言忘在她旁边坐下,把作战背包里语夏那片花瓣碎末压成的薄片取出来放在膝头。他告诉她,语夏也很喜欢甜的东西。她以前在承德时,王叔每回炖排骨汤,都会往汤里放好几颗红枣,枣炖得极烂极甜。她舍不得一次吃完,总是把枣留在碗底,等汤喝完了再把枣一颗一颗慢慢吃掉。娅茹听着,低头看着自己手里那碗蜂蜜水,沉默了一会儿,然后说等飞羽城的城墙修好之后,她要托商队从金穗镇带几株枣树苗回飞羽城,种在城墙根下。飞羽城的城墙太高太硬,垛口上全是花岗岩荒料,连苔藓都长不活,但她想试试。她的语气很轻很淡,但和之前在飞羽城城墙上说“一起去”时的坚定一模一样。
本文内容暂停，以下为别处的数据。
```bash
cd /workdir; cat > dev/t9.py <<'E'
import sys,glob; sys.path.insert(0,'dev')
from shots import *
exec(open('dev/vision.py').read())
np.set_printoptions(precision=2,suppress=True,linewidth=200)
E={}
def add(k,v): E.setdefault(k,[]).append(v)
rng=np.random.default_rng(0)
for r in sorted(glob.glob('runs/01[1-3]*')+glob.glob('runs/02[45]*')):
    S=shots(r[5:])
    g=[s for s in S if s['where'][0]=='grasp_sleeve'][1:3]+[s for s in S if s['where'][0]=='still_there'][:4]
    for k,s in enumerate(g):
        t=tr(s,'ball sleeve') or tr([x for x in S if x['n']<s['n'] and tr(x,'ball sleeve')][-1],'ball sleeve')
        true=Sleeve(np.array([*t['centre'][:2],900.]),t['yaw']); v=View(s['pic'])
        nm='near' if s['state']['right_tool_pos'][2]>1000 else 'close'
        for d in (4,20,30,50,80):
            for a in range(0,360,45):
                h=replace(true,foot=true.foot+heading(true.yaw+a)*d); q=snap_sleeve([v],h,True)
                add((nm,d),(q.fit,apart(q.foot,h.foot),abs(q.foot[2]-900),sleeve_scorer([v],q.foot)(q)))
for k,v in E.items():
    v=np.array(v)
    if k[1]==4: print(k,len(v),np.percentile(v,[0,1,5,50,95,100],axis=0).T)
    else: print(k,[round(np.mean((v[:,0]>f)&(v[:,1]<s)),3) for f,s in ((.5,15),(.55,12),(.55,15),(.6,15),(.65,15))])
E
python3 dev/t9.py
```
夜渐渐深了,柳林铺的废弃月台上偶尔传来远处车厢里铁匠铺锤声的余响。言忘靠着月台柱子坐着,用心跳对语夏说:我们在柳林铺,一个旧时代火车站改的集市。这里有个用石磨磨高粱面的老人,腿不好,磨坊里收着很多寄不出去的信。我答应他,帮他把这些信带到沿途每一个驿站,送到哪里算哪里。娅茹要把飞羽城军械库里的遗书全部寄出去,岑钰莹用暗影把褪色的信封重新描清楚,楚天把每一封信可能的路线都标注在地图上。我们走了很远的路,现在开始替别人带信了。这些信和我们一样,都在东南偏南。飞羽城的城墙会修好,铜锤镇的姐妹会重逢,而那些找不到收件人的信,也会一直有人带着它们往前走。